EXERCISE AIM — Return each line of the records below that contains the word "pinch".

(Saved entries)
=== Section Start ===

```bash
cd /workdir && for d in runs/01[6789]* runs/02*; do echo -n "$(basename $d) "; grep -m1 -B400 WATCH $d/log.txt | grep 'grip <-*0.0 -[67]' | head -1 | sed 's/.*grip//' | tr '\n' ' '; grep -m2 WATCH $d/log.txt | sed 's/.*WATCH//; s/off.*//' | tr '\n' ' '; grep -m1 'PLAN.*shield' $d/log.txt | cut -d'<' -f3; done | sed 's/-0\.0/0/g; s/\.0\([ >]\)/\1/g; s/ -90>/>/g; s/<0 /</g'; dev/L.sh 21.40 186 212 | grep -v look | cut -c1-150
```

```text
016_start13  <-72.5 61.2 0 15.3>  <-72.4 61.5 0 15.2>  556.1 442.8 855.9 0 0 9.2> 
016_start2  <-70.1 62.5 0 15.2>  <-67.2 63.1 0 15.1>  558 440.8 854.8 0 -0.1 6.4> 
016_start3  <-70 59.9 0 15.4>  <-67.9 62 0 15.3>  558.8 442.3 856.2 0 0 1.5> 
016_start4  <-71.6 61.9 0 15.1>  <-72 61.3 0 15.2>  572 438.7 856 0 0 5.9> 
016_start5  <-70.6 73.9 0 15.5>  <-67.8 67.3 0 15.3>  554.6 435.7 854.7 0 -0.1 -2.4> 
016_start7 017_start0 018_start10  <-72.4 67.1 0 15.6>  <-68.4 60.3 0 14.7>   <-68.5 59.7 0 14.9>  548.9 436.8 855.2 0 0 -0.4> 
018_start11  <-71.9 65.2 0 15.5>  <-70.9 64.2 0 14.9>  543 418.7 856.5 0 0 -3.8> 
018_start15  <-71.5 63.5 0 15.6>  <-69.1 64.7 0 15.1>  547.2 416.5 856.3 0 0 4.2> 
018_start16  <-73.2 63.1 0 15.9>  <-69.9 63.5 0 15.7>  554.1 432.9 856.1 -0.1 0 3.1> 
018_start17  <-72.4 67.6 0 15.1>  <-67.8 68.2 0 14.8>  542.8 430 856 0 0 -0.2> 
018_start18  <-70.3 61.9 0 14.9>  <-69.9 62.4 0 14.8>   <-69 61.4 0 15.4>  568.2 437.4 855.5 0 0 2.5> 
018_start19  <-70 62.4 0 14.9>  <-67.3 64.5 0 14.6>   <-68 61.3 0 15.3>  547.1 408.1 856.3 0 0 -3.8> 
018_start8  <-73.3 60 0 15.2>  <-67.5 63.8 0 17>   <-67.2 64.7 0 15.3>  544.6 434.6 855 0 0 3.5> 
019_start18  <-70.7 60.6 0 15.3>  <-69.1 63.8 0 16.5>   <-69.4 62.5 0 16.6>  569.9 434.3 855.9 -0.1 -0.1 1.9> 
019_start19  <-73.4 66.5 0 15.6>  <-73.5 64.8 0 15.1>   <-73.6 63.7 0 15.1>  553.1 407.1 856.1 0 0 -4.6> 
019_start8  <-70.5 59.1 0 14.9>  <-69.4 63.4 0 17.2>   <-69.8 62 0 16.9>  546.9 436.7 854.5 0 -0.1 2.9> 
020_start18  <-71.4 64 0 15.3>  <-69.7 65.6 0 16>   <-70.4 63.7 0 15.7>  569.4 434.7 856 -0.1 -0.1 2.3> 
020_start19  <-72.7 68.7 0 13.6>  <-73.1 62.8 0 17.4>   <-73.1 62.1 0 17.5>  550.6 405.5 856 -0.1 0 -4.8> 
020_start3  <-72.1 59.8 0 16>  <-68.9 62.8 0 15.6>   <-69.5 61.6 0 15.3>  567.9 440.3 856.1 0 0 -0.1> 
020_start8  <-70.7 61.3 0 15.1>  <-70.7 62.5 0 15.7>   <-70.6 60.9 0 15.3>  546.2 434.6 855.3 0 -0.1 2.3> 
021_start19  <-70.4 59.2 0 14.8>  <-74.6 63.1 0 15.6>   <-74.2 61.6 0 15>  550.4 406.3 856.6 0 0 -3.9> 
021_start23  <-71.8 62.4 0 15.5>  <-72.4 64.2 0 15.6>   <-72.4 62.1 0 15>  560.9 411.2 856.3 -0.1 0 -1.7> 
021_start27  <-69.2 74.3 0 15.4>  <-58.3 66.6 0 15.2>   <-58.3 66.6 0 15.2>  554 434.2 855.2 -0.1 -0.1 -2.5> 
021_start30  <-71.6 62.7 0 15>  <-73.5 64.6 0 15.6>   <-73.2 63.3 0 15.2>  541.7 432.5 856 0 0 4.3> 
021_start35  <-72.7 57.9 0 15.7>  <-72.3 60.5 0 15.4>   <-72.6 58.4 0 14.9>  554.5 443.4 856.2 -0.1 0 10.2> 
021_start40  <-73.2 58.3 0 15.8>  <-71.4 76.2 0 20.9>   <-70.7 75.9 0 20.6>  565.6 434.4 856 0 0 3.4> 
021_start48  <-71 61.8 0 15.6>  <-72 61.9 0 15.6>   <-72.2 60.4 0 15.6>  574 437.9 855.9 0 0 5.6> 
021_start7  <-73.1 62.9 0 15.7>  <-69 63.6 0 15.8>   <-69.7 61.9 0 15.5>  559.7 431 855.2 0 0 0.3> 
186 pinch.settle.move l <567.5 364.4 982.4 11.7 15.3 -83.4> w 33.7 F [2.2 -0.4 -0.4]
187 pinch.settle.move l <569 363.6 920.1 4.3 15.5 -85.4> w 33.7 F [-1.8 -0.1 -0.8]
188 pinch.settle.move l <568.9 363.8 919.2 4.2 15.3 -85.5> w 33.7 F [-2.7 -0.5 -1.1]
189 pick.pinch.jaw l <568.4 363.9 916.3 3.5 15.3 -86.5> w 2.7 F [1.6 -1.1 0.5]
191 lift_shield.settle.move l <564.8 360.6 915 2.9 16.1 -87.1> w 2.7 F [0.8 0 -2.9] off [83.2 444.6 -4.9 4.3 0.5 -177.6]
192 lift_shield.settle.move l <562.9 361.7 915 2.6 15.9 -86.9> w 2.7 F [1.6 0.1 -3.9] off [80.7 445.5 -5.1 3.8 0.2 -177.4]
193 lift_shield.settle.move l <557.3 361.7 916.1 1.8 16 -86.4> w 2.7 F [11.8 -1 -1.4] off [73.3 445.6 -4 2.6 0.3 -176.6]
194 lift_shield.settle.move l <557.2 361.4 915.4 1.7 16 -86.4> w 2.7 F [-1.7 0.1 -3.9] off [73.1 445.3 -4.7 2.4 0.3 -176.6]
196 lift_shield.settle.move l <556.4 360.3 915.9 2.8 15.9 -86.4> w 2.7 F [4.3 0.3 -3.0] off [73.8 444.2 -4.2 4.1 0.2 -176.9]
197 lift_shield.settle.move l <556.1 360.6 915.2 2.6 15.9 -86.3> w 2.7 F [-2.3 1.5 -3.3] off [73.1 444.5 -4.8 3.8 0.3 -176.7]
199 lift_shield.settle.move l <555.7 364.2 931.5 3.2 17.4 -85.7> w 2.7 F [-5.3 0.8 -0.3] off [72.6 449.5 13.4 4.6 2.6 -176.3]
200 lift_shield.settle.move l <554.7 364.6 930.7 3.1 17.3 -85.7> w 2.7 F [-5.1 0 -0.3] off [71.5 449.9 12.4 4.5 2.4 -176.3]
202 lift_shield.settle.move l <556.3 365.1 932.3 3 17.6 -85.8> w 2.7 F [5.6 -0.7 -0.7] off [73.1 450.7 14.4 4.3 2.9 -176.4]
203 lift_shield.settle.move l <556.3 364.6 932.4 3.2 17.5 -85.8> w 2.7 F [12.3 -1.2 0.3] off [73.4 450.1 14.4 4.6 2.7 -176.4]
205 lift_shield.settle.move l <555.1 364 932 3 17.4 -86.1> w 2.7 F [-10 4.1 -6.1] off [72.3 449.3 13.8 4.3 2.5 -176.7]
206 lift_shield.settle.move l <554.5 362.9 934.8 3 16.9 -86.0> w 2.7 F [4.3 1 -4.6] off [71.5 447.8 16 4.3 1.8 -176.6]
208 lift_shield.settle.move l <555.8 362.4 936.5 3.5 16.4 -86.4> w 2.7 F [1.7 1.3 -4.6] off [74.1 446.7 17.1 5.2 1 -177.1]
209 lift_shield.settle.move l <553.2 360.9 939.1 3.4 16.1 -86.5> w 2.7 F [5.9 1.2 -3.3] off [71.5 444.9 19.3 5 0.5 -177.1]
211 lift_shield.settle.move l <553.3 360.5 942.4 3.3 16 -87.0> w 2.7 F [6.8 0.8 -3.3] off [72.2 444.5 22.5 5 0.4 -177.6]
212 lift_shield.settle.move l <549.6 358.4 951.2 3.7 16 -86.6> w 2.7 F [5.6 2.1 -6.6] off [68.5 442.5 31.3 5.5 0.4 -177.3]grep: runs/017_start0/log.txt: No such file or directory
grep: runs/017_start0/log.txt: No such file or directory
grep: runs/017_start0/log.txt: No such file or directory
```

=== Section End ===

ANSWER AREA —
186 pinch.settle.move l <567.5 364.4 982.4 11.7 15.3 -83.4> w 33.7 F [2.2 -0.4 -0.4]
187 pinch.settle.move l <569 363.6 920.1 4.3 15.5 -85.4> w 33.7 F [-1.8 -0.1 -0.8]
188 pinch.settle.move l <568.9 363.8 919.2 4.2 15.3 -85.5> w 33.7 F [-2.7 -0.5 -1.1]
189 pick.pinch.jaw l <568.4 363.9 916.3 3.5 15.3 -86.5> w 2.7 F [1.6 -1.1 0.5]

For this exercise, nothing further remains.